I have a colleague here at GMU econ who recently expressed to me his feeling that we academics should usually accept such standard explanations unless we see clear strong evidence to the contrary. That is, if an academic journal has a statement of purpose or aim or mission, then we should believe what that statement says about the main social function of that journal in the world — if it says the journal exists to advance knowledge, that is what we should believe. He thinks we should similarly accept official purpose statements of hospitals, universities, charities, and government agencies. (He might not accept mission claims by firms, e.g., “Wal-Mart’s mission is to help people save money so they can live better”; apparently only admired non-profits deserve such deference.)
The most powerful insufficiently-appreciated insight I’ve ever learned is the one intellectual legacy I’d leave, if I could leave only one: we are often wrong about why we do things. Yes it is hardly original, and it might sound trivial, but few appreciate its full depth.

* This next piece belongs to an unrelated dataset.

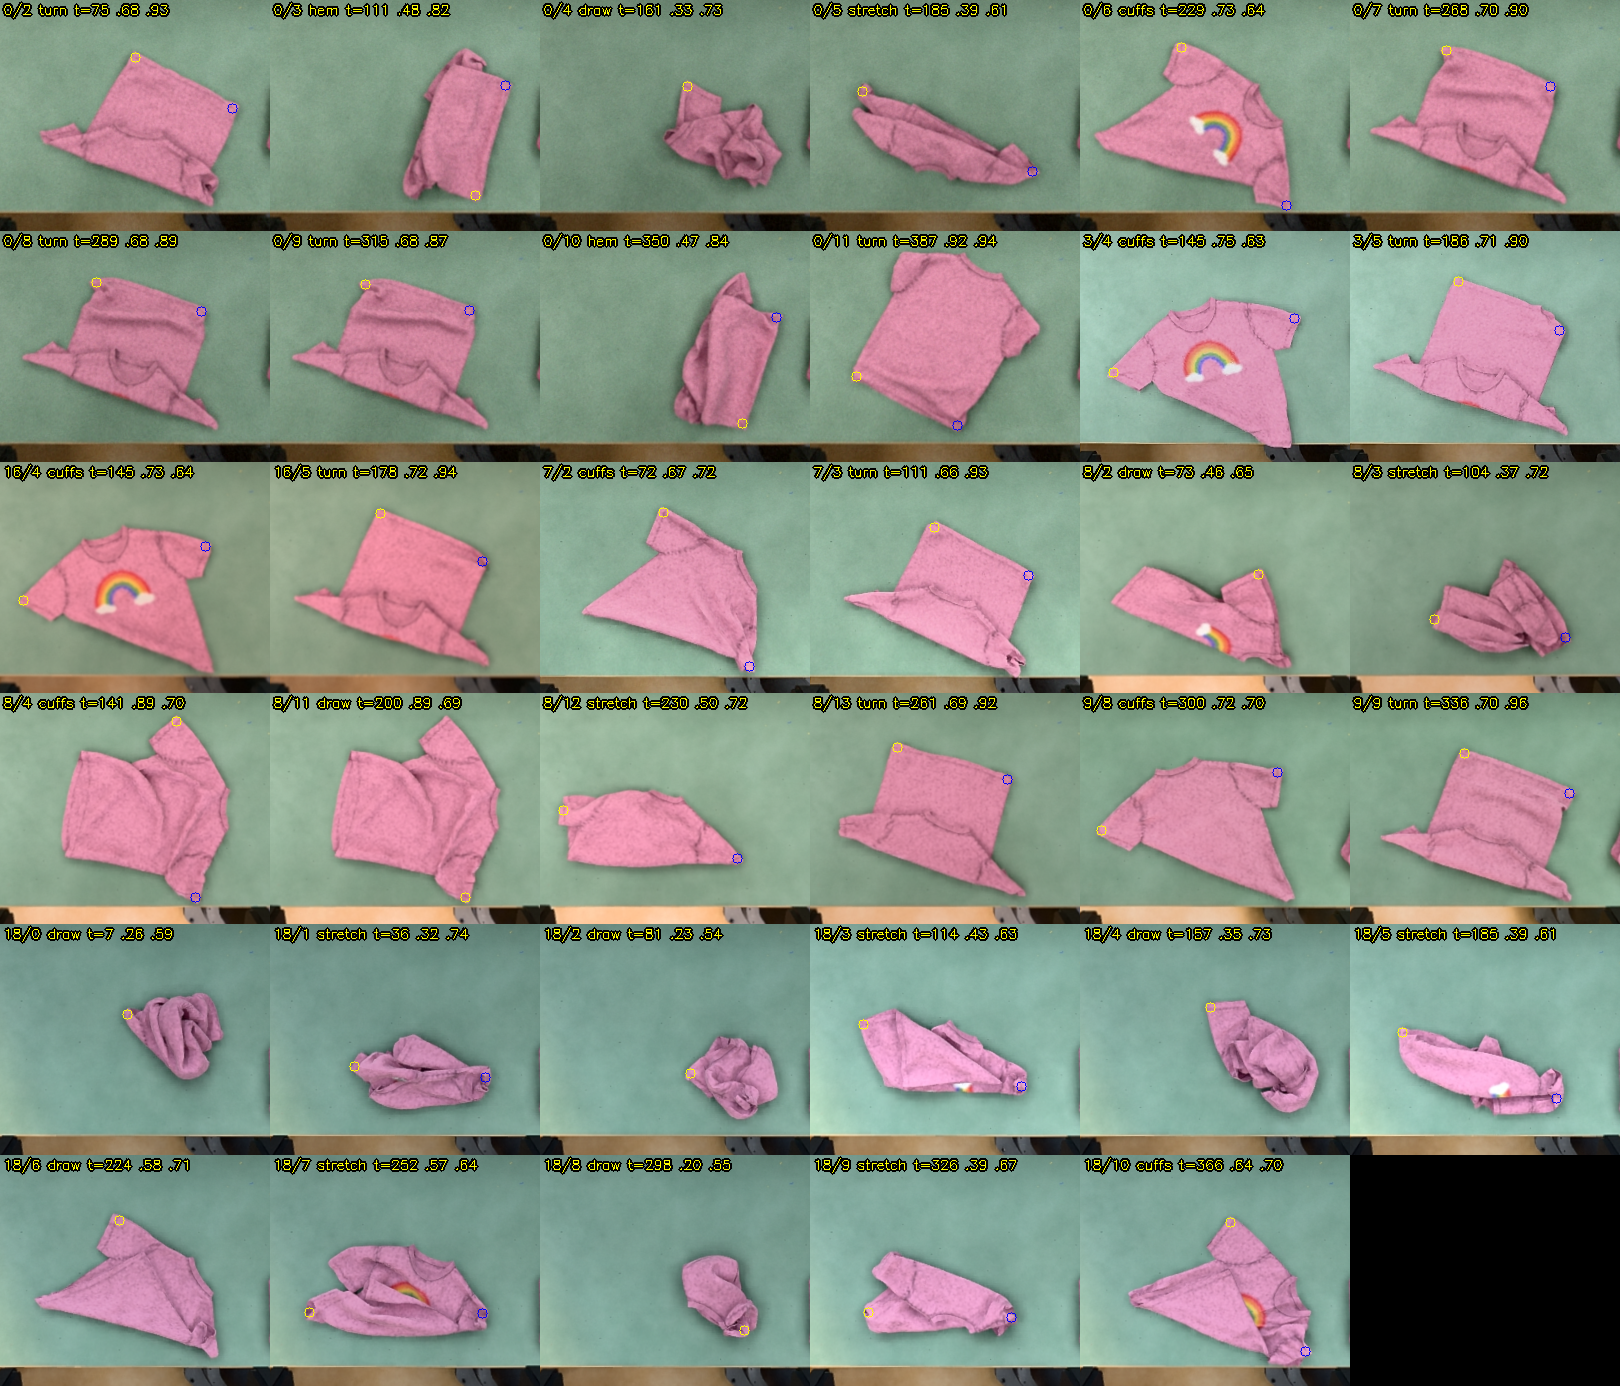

People are way too quick to assume that the main forces shaping the details of common human behaviors and institutions are their standard claimed missions. For example, people assume that the main force shaping doctors and hospitals is their declared mission to make people healthy, that the main force shaping universities and their research patrons is their declared the mission of advancing the frontiers of knowledge, that the main force shaping human capacities to make and evaluate reasons is the estimation of truth, and so on.
Once a social scientist starts to look seriously look for non-standard explanations, however, it is pretty easy to find them. Standard explanations leave many puzzling phenomena poorly explained, phenomena for which non-standard explanations often better account. Yes, there is an unfortunate tendency to latch onto the first plausible non-standard explanation one finds, instead of continuing to search for more possible explanations. I’ve probably been guilty of this myself, such as by perhaps focusing too much on signaling explanations.
But now I understand: today our priority should be a back-to-basics skeptical re-evaluation of human behavior. That is, we should search for plausible non-standard explanations of our most common behaviors, even those we think “obvious,” and then seek simple matches between the simple robust predictions of each explanation and the puzzling phenomena we need to explain. I’m very interested in participating in such efforts, and uncertain about the best way to proceed.
Within academia, one important obstacle to this project is the tendency of “rigorous” folks like my colleague to insist that non-standard explanations are “extraordinary”, and so require “extraordinary” evidence. They aren’t worth much math modeling until stronger data support is offered, and they aren’t worth collecting much new data to test since they are not yet well supported. (Standard datasets, collected with standard explanations in mind, are usually poorly suited to this task.) Alas the first-cut math models and data analysis appropriate for this first stage of analysis tend to be poor places for academics to signal their math or statistics sophistication.